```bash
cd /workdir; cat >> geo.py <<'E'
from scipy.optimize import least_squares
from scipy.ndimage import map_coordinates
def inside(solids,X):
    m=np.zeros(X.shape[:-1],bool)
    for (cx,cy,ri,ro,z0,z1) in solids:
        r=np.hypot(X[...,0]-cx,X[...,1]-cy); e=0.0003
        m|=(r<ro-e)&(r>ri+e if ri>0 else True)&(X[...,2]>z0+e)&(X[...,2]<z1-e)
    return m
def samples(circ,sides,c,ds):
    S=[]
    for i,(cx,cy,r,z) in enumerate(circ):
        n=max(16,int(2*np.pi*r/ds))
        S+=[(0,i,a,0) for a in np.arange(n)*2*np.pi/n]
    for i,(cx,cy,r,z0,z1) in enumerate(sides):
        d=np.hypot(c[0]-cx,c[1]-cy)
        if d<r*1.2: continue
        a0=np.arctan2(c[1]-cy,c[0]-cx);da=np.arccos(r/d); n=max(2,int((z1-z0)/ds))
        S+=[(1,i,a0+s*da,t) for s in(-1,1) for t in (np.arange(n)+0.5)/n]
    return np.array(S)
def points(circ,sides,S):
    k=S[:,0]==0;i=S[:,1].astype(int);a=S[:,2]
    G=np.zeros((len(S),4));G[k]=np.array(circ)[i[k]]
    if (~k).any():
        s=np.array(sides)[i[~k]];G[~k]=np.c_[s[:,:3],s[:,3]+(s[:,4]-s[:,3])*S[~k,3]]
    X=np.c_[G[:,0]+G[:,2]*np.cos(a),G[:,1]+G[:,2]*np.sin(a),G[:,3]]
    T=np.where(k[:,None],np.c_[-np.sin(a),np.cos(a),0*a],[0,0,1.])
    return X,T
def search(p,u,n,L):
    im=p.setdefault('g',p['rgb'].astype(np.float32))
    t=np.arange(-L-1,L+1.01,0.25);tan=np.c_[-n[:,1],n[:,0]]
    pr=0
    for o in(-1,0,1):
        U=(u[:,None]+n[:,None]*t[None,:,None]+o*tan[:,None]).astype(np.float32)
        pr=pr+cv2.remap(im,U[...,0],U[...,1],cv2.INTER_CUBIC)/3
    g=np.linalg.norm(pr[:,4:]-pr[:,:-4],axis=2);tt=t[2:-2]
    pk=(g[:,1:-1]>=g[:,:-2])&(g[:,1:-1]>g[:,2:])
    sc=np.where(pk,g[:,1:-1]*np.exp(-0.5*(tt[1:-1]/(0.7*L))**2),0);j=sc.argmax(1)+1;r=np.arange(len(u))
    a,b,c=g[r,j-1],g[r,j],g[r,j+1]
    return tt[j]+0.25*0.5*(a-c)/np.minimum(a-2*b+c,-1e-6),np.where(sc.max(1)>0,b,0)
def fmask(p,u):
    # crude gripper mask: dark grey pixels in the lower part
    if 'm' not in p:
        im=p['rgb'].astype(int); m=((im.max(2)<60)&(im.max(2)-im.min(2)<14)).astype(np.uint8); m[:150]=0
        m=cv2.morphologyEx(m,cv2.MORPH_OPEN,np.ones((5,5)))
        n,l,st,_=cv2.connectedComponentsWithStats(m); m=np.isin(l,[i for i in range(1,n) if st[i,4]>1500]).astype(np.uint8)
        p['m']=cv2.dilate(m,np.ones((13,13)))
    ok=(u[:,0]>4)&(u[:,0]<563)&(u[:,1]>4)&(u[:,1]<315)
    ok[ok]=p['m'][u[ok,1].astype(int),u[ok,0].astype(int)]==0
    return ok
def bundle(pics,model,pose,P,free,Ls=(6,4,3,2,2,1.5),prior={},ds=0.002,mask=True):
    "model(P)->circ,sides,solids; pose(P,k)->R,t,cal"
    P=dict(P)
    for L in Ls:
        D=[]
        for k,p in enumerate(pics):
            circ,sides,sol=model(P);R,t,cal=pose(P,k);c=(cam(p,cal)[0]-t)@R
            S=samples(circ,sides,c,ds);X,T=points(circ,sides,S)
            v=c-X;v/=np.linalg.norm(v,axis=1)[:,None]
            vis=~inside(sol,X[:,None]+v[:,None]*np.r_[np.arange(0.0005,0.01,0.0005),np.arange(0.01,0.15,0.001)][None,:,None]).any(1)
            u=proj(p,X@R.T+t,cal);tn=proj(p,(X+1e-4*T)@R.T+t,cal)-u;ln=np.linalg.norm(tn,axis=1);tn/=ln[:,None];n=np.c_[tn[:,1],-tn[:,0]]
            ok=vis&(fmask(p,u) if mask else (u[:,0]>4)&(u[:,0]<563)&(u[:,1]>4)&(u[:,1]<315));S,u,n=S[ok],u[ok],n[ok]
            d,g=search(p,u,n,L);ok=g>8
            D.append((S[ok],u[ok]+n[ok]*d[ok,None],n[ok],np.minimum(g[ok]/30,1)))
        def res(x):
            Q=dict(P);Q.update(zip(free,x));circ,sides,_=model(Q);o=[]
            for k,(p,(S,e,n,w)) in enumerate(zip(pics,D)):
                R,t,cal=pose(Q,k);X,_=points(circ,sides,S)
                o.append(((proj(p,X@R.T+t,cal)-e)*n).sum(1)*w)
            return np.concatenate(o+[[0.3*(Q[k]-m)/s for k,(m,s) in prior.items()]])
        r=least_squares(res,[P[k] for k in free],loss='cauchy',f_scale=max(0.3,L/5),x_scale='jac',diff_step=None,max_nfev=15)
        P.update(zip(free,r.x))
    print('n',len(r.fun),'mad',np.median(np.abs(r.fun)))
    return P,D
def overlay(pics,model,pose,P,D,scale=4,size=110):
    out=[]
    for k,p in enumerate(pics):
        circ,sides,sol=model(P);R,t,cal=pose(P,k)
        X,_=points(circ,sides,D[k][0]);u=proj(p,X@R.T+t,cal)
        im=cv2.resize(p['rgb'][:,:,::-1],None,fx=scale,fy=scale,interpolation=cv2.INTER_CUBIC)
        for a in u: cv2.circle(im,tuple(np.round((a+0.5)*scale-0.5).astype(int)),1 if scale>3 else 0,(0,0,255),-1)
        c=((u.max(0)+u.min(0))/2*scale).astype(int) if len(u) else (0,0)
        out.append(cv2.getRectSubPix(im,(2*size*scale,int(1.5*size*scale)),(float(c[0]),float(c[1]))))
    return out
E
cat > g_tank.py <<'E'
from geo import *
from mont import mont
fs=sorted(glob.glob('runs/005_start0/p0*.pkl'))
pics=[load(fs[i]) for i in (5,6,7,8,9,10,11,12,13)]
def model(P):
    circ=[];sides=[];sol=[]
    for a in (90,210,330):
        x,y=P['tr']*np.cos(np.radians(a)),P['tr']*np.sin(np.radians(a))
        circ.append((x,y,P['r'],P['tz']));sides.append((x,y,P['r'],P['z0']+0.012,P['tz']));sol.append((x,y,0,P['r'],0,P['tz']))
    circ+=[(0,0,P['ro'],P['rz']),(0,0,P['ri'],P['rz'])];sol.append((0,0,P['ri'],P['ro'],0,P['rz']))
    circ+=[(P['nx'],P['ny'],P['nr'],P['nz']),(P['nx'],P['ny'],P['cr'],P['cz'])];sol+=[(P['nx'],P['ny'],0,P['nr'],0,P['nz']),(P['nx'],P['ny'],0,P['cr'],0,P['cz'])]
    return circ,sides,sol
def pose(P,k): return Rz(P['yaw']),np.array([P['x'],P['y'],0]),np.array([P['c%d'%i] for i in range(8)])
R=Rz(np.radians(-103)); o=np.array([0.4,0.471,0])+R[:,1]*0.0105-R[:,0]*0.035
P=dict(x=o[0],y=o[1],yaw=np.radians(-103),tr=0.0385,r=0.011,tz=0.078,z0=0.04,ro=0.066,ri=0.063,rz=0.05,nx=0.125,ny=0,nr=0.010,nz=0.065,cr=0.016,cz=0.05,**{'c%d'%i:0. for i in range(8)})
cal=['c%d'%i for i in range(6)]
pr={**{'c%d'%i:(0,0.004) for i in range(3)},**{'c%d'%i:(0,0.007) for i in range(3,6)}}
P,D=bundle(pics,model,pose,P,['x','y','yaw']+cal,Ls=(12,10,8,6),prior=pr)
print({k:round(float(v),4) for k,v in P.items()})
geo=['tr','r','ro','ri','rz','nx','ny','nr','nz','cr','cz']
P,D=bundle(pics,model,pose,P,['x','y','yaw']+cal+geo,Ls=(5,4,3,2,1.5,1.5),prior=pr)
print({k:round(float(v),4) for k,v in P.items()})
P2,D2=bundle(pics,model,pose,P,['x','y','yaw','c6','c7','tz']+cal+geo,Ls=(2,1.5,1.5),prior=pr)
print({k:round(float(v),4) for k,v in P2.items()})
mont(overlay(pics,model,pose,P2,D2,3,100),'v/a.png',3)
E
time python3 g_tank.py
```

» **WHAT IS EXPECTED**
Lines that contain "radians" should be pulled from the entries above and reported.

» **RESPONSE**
        x,y=P['tr']*np.cos(np.radians(a)),P['tr']*np.sin(np.radians(a))
R=Rz(np.radians(-103)); o=np.array([0.4,0.471,0])+R[:,1]*0.0105-R[:,0]*0.035
P=dict(x=o[0],y=o[1],yaw=np.radians(-103),tr=0.0385,r=0.011,tz=0.078,z0=0.04,ro=0.066,ri=0.063,rz=0.05,nx=0.125,ny=0,nr=0.010,nz=0.065,cr=0.016,cz=0.05,**{'c%d'%i:0. for i in range(8)})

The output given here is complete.